Pour atteindre cet objectif, il y a lieu, et je reviens à dessein sur un point essentiel qui me tient à cœur, à savoir la nécessité de modifier le mode de scrutin en vigueur en adoptant un système proportionnel permettant à nos forces politiques de retrouver une plus grande autonomie dans le jeu politique.

Toujours, en vue d’atteindre cet objectif, il me paraît opportun de s’engager vers une évolution de notre régime politique en s’inspirant du modèle de système politique* que je préconise depuis de nombreuses années, système qui permettrait d’éviter les crises auxquelles nous sommes désormais soumis au quotidien.

Il n’est peut-être pas trop tard, mais il se fait tard et la République ne peut plus attendre !  

Gérard-David Desrameaux.

 

Refondons nos institutions, d’une monarchie républicaine à une démocratie républicaine, Paris, Lanore, coll « Essais politiques », 2016.

De l’alternance au partage du pouvoir. Faut-il en finir avec nos modes de scrutin ? Paris, Bréal, 2017.

Pourquoi est-il urgent de modifier la Constitution ? Paris, Editions BOD « Ethique, Civisme et Politique », 2022.

25/06/2024

De la dénonciation de l'article 49-3 à l'exigence d'une majorité absolue pour exercer le pouvoir

Editorial

Je vois une contradiction flagrante chez ceux qui après avoir dénoncé avec force et souvent excès le recours à l’article 49-3 de la Constitution en appellent, à la veille d’une échéance électorale fondamentale pour l’avenir du pays, à l’obtention d’une majorité absolue au sein de l’Assemblée nationale au motif que sans une telle majorité il leur serait impossible d’exercer la plénitude du pouvoir et de mettre en œuvre leur programme.

 

Une fois de plus, je vois dans de telles contradictions une forme d’incohérence qui relève plus de l’agitation politique, voire politicienne, que du sens de l’Etat et du souci de l’intérêt général.

 

Certes tous les candidats à la présidence de la République depuis le début de la Ve République sollicitent du corps électoral qu’il leur accorde une majorité afin qu’ils puissent appliquer leur programme.

 

On peut évidemment comprendre ce souhait. Il est légitime.

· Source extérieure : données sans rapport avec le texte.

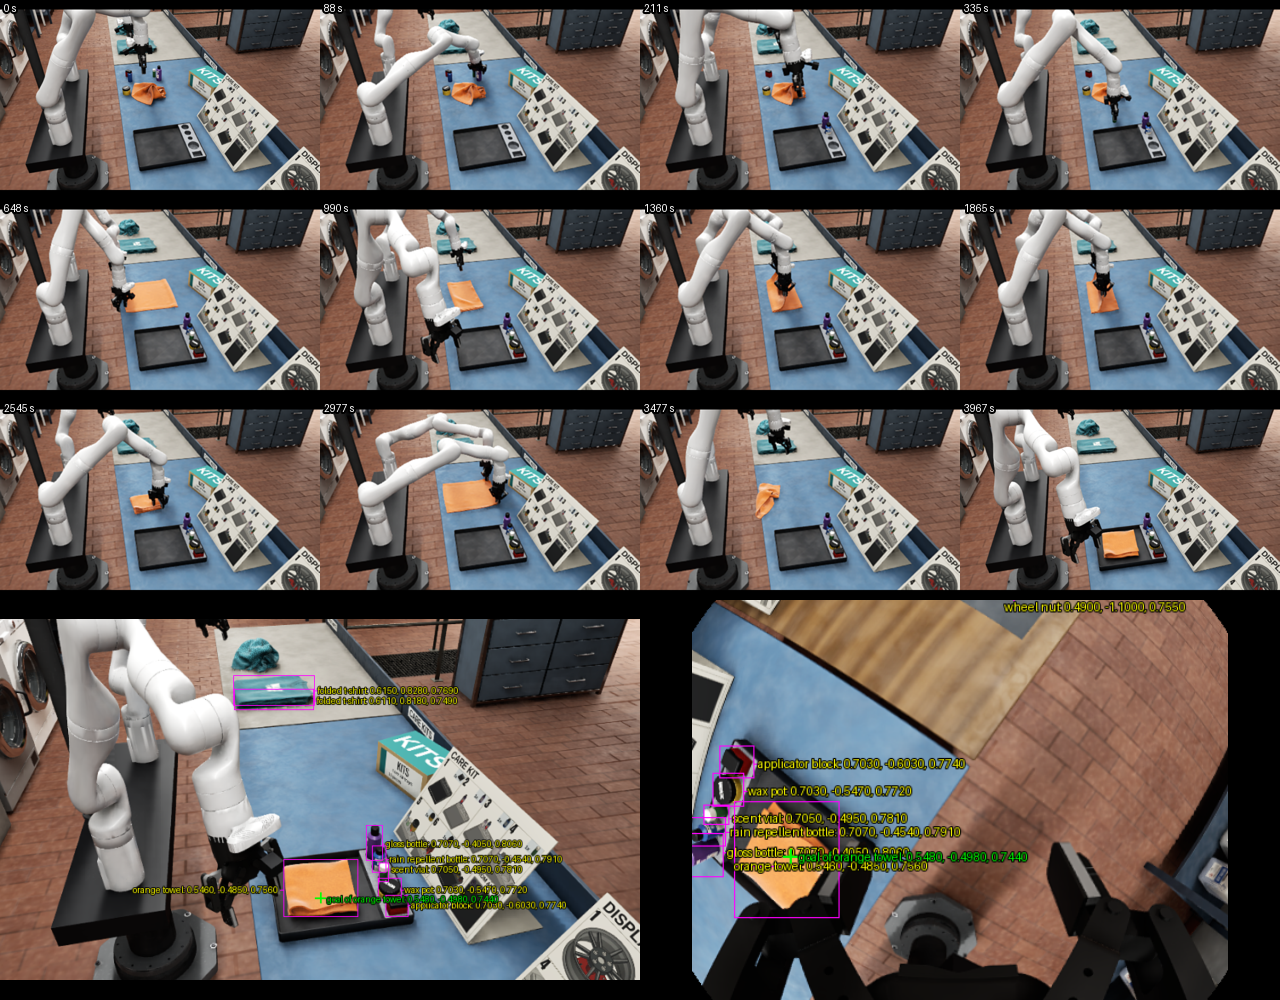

Pour autant, il y a une différence majeure entre un tel souhait et l’exigence de disposer d’une majorité absolue pour être en mesure de gouverner.

 

Prétendre que l’on ne peut gouverner en l’absence d’une telle majorité signifie que l’on refuse le dialogue et le pluralisme.

 

Nous savons tous que les recherches permanentes d’hypothétiques majorités absolues ne peuvent que déboucher sur des « majorités omnipotentes » donnant naissance à des « chambres d’enregistrement ».

 

Au cours des dernières décennies, un parlementarisme rationalisé souvent à l’excès et un mode de scrutin majoritaire à deux tours a favorisé le développement d’une bipolarisation souvent artificielle et des alternances radicales.

 

Aussi, depuis des années nous avons la certitude qu’à ces alternances radicales, voire brutales, il y avait lieu de substituer un partage du pouvoir.

 

Pour y parvenir, il y a lieu notamment de modifier notre système électoral en instaurant la représentation proportionnelle et de donner le jour à des majorités à géométrie variable et à des majorités d’idées en favorisant la recherche de légitimes consensus et compromis.

 

Le Parlement, lieu de dialogue, doit demeurer un creuset de la démocratie. Le pouvoir doit être partagé dans un Etat de droit.

 

Il ne peut être accaparé par une personne seule ou par un parti hégémonique.